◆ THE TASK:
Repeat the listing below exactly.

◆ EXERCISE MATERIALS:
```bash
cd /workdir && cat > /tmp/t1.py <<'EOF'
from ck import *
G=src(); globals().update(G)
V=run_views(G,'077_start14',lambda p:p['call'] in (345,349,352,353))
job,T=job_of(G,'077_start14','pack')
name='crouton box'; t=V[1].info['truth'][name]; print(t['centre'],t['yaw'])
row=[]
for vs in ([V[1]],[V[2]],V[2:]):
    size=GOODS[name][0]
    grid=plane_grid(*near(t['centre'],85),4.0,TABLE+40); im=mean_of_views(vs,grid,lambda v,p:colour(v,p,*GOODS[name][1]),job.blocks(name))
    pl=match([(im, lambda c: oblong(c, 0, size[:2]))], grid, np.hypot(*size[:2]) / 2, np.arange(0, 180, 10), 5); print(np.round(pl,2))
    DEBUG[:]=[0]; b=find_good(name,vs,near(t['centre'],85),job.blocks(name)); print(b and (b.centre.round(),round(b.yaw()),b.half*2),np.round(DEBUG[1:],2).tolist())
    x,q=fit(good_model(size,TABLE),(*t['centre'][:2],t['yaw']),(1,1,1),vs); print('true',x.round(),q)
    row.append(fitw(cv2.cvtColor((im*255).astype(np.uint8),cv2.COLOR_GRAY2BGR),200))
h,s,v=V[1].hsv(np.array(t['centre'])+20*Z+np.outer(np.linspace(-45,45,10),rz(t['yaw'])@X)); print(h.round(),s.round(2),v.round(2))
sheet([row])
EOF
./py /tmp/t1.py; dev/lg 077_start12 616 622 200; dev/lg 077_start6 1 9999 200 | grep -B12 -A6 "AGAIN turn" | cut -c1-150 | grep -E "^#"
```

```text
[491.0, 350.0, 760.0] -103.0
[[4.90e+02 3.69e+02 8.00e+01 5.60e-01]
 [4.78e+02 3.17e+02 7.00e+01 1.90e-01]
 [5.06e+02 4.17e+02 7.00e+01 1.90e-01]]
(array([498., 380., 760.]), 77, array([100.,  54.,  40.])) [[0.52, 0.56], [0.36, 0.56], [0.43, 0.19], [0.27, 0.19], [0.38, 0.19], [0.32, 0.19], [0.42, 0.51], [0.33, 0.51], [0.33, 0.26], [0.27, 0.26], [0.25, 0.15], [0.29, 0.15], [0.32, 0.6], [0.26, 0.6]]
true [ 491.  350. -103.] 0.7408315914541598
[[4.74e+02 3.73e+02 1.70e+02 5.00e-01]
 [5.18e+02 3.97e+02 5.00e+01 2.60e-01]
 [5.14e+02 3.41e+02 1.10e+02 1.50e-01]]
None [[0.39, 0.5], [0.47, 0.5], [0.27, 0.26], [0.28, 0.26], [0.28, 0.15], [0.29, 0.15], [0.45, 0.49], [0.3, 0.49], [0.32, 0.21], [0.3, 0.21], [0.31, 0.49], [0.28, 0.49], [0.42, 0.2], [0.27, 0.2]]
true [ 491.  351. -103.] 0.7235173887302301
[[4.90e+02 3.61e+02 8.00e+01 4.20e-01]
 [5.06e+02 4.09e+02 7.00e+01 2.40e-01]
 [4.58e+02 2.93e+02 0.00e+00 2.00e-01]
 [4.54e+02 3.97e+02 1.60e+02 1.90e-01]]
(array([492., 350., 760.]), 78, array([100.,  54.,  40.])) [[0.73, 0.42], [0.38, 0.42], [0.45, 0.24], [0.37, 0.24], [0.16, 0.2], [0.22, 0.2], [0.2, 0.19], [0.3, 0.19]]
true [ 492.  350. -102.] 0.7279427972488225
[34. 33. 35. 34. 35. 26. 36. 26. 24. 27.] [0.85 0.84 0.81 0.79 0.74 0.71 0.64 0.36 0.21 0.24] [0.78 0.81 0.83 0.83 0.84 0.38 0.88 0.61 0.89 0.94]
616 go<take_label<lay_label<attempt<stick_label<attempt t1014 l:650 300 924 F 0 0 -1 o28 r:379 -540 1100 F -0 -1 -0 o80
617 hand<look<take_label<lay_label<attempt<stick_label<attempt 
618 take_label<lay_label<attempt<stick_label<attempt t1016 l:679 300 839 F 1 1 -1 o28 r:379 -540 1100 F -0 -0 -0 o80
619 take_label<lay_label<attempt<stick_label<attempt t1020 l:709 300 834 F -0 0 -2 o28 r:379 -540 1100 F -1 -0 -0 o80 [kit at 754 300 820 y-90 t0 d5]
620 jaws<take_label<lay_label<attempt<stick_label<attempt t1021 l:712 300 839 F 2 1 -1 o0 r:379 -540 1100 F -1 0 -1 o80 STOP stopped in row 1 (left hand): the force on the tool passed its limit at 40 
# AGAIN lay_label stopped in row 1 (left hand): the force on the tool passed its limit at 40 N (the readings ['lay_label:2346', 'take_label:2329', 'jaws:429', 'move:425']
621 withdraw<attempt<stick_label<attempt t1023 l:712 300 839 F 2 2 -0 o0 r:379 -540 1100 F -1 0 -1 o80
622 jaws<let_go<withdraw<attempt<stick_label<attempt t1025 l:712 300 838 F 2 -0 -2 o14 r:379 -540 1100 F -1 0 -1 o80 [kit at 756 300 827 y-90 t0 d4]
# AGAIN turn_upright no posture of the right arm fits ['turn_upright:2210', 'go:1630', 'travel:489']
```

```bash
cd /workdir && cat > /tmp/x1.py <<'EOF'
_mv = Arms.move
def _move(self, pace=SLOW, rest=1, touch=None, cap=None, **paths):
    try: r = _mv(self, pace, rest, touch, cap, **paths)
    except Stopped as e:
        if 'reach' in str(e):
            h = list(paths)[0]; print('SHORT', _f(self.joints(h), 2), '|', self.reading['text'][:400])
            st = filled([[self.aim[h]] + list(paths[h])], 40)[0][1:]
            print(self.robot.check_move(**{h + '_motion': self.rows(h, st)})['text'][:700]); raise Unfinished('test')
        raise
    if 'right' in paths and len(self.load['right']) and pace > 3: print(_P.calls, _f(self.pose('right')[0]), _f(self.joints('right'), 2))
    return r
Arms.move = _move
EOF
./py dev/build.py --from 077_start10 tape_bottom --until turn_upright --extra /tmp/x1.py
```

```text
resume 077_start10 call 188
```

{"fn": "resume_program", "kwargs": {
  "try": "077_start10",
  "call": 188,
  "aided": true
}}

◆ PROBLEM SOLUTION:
```bash
cd /workdir && cat > /tmp/t1.py <<'EOF'
from ck import *
G=src(); globals().update(G)
V=run_views(G,'077_start14',lambda p:p['call'] in (345,349,352,353))
job,T=job_of(G,'077_start14','pack')
name='crouton box'; t=V[1].info['truth'][name]; print(t['centre'],t['yaw'])
row=[]
for vs in ([V[1]],[V[2]],V[2:]):
    size=GOODS[name][0]
    grid=plane_grid(*near(t['centre'],85),4.0,TABLE+40); im=mean_of_views(vs,grid,lambda v,p:colour(v,p,*GOODS[name][1]),job.blocks(name))
    pl=match([(im, lambda c: oblong(c, 0, size[:2]))], grid, np.hypot(*size[:2]) / 2, np.arange(0, 180, 10), 5); print(np.round(pl,2))
    DEBUG[:]=[0]; b=find_good(name,vs,near(t['centre'],85),job.blocks(name)); print(b and (b.centre.round(),round(b.yaw()),b.half*2),np.round(DEBUG[1:],2).tolist())
    x,q=fit(good_model(size,TABLE),(*t['centre'][:2],t['yaw']),(1,1,1),vs); print('true',x.round(),q)
    row.append(fitw(cv2.cvtColor((im*255).astype(np.uint8),cv2.COLOR_GRAY2BGR),200))
h,s,v=V[1].hsv(np.array(t['centre'])+20*Z+np.outer(np.linspace(-45,45,10),rz(t['yaw'])@X)); print(h.round(),s.round(2),v.round(2))
sheet([row])
EOF
./py /tmp/t1.py; dev/lg 077_start12 616 622 200; dev/lg 077_start6 1 9999 200 | grep -B12 -A6 "AGAIN turn" | cut -c1-150 | grep -E "^#"
```

```text
[491.0, 350.0, 760.0] -103.0
[[4.90e+02 3.69e+02 8.00e+01 5.60e-01]
 [4.78e+02 3.17e+02 7.00e+01 1.90e-01]
 [5.06e+02 4.17e+02 7.00e+01 1.90e-01]]
(array([498., 380., 760.]), 77, array([100.,  54.,  40.])) [[0.52, 0.56], [0.36, 0.56], [0.43, 0.19], [0.27, 0.19], [0.38, 0.19], [0.32, 0.19], [0.42, 0.51], [0.33, 0.51], [0.33, 0.26], [0.27, 0.26], [0.25, 0.15], [0.29, 0.15], [0.32, 0.6], [0.26, 0.6]]
true [ 491.  350. -103.] 0.7408315914541598
[[4.74e+02 3.73e+02 1.70e+02 5.00e-01]
 [5.18e+02 3.97e+02 5.00e+01 2.60e-01]
 [5.14e+02 3.41e+02 1.10e+02 1.50e-01]]
None [[0.39, 0.5], [0.47, 0.5], [0.27, 0.26], [0.28, 0.26], [0.28, 0.15], [0.29, 0.15], [0.45, 0.49], [0.3, 0.49], [0.32, 0.21], [0.3, 0.21], [0.31, 0.49], [0.28, 0.49], [0.42, 0.2], [0.27, 0.2]]
true [ 491.  351. -103.] 0.7235173887302301
[[4.90e+02 3.61e+02 8.00e+01 4.20e-01]
 [5.06e+02 4.09e+02 7.00e+01 2.40e-01]
 [4.58e+02 2.93e+02 0.00e+00 2.00e-01]
 [4.54e+02 3.97e+02 1.60e+02 1.90e-01]]
(array([492., 350., 760.]), 78, array([100.,  54.,  40.])) [[0.73, 0.42], [0.38, 0.42], [0.45, 0.24], [0.37, 0.24], [0.16, 0.2], [0.22, 0.2], [0.2, 0.19], [0.3, 0.19]]
true [ 492.  350. -102.] 0.7279427972488225
[34. 33. 35. 34. 35. 26. 36. 26. 24. 27.] [0.85 0.84 0.81 0.79 0.74 0.71 0.64 0.36 0.21 0.24] [0.78 0.81 0.83 0.83 0.84 0.38 0.88 0.61 0.89 0.94]
616 go<take_label<lay_label<attempt<stick_label<attempt t1014 l:650 300 924 F 0 0 -1 o28 r:379 -540 1100 F -0 -1 -0 o80
617 hand<look<take_label<lay_label<attempt<stick_label<attempt 
618 take_label<lay_label<attempt<stick_label<attempt t1016 l:679 300 839 F 1 1 -1 o28 r:379 -540 1100 F -0 -0 -0 o80
619 take_label<lay_label<attempt<stick_label<attempt t1020 l:709 300 834 F -0 0 -2 o28 r:379 -540 1100 F -1 -0 -0 o80 [kit at 754 300 820 y-90 t0 d5]
620 jaws<take_label<lay_label<attempt<stick_label<attempt t1021 l:712 300 839 F 2 1 -1 o0 r:379 -540 1100 F -1 0 -1 o80 STOP stopped in row 1 (left hand): the force on the tool passed its limit at 40 
# AGAIN lay_label stopped in row 1 (left hand): the force on the tool passed its limit at 40 N (the readings ['lay_label:2346', 'take_label:2329', 'jaws:429', 'move:425']
621 withdraw<attempt<stick_label<attempt t1023 l:712 300 839 F 2 2 -0 o0 r:379 -540 1100 F -1 0 -1 o80
622 jaws<let_go<withdraw<attempt<stick_label<attempt t1025 l:712 300 838 F 2 -0 -2 o14 r:379 -540 1100 F -1 0 -1 o80 [kit at 756 300 827 y-90 t0 d4]
# AGAIN turn_upright no posture of the right arm fits ['turn_upright:2210', 'go:1630', 'travel:489']
```

```bash
cd /workdir && cat > /tmp/x1.py <<'EOF'
_mv = Arms.move
def _move(self, pace=SLOW, rest=1, touch=None, cap=None, **paths):
    try: r = _mv(self, pace, rest, touch, cap, **paths)
    except Stopped as e:
        if 'reach' in str(e):
            h = list(paths)[0]; print('SHORT', _f(self.joints(h), 2), '|', self.reading['text'][:400])
            st = filled([[self.aim[h]] + list(paths[h])], 40)[0][1:]
            print(self.robot.check_move(**{h + '_motion': self.rows(h, st)})['text'][:700]); raise Unfinished('test')
        raise
    if 'right' in paths and len(self.load['right']) and pace > 3: print(_P.calls, _f(self.pose('right')[0]), _f(self.joints('right'), 2))
    return r
Arms.move = _move
EOF
./py dev/build.py --from 077_start10 tape_bottom --until turn_upright --extra /tmp/x1.py
```

```text
resume 077_start10 call 188
```

{"fn": "resume_program", "kwargs": {
  "try": "077_start10",
  "call": 188,
  "aided": true
}}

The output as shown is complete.